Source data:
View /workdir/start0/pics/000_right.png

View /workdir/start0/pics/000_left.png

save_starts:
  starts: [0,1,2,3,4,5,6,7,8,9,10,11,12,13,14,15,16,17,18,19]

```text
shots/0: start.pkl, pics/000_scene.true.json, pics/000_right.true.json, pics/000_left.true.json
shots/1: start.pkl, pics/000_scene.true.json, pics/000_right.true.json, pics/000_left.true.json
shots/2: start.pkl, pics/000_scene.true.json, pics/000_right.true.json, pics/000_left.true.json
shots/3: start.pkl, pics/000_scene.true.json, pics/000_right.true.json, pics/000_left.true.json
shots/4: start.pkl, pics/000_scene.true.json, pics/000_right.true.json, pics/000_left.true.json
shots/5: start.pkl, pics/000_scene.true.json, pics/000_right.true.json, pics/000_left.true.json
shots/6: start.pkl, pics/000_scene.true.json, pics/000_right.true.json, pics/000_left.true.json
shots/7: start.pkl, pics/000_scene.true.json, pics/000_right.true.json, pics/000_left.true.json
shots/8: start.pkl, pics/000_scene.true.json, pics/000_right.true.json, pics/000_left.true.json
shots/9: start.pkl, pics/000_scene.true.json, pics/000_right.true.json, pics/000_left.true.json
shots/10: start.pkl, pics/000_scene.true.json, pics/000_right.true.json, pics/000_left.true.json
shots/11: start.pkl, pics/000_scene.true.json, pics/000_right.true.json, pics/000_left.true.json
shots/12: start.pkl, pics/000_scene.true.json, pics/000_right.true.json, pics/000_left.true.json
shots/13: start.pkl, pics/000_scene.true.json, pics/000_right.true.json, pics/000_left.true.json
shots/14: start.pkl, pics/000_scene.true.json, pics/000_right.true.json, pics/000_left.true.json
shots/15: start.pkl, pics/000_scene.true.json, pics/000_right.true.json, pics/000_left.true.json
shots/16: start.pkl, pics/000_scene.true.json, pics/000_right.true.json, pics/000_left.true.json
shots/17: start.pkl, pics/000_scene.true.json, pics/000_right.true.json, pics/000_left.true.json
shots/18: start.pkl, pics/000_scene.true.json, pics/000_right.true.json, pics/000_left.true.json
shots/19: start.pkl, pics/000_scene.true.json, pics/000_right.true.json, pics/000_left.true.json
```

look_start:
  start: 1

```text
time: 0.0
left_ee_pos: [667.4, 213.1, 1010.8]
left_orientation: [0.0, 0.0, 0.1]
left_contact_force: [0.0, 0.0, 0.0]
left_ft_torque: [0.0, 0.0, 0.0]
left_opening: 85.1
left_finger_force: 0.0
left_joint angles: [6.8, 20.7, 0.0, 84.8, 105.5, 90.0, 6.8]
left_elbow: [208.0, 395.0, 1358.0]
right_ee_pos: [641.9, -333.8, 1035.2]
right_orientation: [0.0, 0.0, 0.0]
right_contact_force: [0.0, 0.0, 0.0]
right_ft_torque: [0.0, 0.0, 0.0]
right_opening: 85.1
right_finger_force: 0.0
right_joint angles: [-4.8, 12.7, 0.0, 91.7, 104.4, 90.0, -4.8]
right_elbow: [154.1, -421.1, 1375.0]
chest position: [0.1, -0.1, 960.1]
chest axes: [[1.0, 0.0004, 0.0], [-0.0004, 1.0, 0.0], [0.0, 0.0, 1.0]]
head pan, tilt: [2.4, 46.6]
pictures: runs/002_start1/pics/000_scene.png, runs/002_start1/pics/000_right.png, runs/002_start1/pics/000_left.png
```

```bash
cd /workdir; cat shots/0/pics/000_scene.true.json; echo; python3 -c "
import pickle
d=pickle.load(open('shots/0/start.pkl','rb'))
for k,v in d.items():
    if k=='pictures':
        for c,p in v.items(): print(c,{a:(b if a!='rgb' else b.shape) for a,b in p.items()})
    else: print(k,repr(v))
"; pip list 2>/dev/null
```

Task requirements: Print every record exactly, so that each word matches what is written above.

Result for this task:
View /workdir/start0/pics/000_right.png

View /workdir/start0/pics/000_left.png

save_starts:
  starts: [0,1,2,3,4,5,6,7,8,9,10,11,12,13,14,15,16,17,18,19]

```text
shots/0: start.pkl, pics/000_scene.true.json, pics/000_right.true.json, pics/000_left.true.json
shots/1: start.pkl, pics/000_scene.true.json, pics/000_right.true.json, pics/000_left.true.json
shots/2: start.pkl, pics/000_scene.true.json, pics/000_right.true.json, pics/000_left.true.json
shots/3: start.pkl, pics/000_scene.true.json, pics/000_right.true.json, pics/000_left.true.json
shots/4: start.pkl, pics/000_scene.true.json, pics/000_right.true.json, pics/000_left.true.json
shots/5: start.pkl, pics/000_scene.true.json, pics/000_right.true.json, pics/000_left.true.json
shots/6: start.pkl, pics/000_scene.true.json, pics/000_right.true.json, pics/000_left.true.json
shots/7: start.pkl, pics/000_scene.true.json, pics/000_right.true.json, pics/000_left.true.json
shots/8: start.pkl, pics/000_scene.true.json, pics/000_right.true.json, pics/000_left.true.json
shots/9: start.pkl, pics/000_scene.true.json, pics/000_right.true.json, pics/000_left.true.json
shots/10: start.pkl, pics/000_scene.true.json, pics/000_right.true.json, pics/000_left.true.json
shots/11: start.pkl, pics/000_scene.true.json, pics/000_right.true.json, pics/000_left.true.json
shots/12: start.pkl, pics/000_scene.true.json, pics/000_right.true.json, pics/000_left.true.json
shots/13: start.pkl, pics/000_scene.true.json, pics/000_right.true.json, pics/000_left.true.json
shots/14: start.pkl, pics/000_scene.true.json, pics/000_right.true.json, pics/000_left.true.json
shots/15: start.pkl, pics/000_scene.true.json, pics/000_right.true.json, pics/000_left.true.json
shots/16: start.pkl, pics/000_scene.true.json, pics/000_right.true.json, pics/000_left.true.json
shots/17: start.pkl, pics/000_scene.true.json, pics/000_right.true.json, pics/000_left.true.json
shots/18: start.pkl, pics/000_scene.true.json, pics/000_right.true.json, pics/000_left.true.json
shots/19: start.pkl, pics/000_scene.true.json, pics/000_right.true.json, pics/000_left.true.json
```

look_start:
  start: 1

```text
time: 0.0
left_ee_pos: [667.4, 213.1, 1010.8]
left_orientation: [0.0, 0.0, 0.1]
left_contact_force: [0.0, 0.0, 0.0]
left_ft_torque: [0.0, 0.0, 0.0]
left_opening: 85.1
left_finger_force: 0.0
left_joint angles: [6.8, 20.7, 0.0, 84.8, 105.5, 90.0, 6.8]
left_elbow: [208.0, 395.0, 1358.0]
right_ee_pos: [641.9, -333.8, 1035.2]
right_orientation: [0.0, 0.0, 0.0]
right_contact_force: [0.0, 0.0, 0.0]
right_ft_torque: [0.0, 0.0, 0.0]
right_opening: 85.1
right_finger_force: 0.0
right_joint angles: [-4.8, 12.7, 0.0, 91.7, 104.4, 90.0, -4.8]
right_elbow: [154.1, -421.1, 1375.0]
chest position: [0.1, -0.1, 960.1]
chest axes: [[1.0, 0.0004, 0.0], [-0.0004, 1.0, 0.0], [0.0, 0.0, 1.0]]
head pan, tilt: [2.4, 46.6]
pictures: runs/002_start1/pics/000_scene.png, runs/002_start1/pics/000_right.png, runs/002_start1/pics/000_left.png
```

```bash
cd /workdir; cat shots/0/pics/000_scene.true.json; echo; python3 -c "
import pickle
d=pickle.load(open('shots/0/start.pkl','rb'))
for k,v in d.items():
    if k=='pictures':
        for c,p in v.items(): print(c,{a:(b if a!='rgb' else b.shape) for a,b in p.items()})
    else: print(k,repr(v))
"; pip list 2>/dev/null
```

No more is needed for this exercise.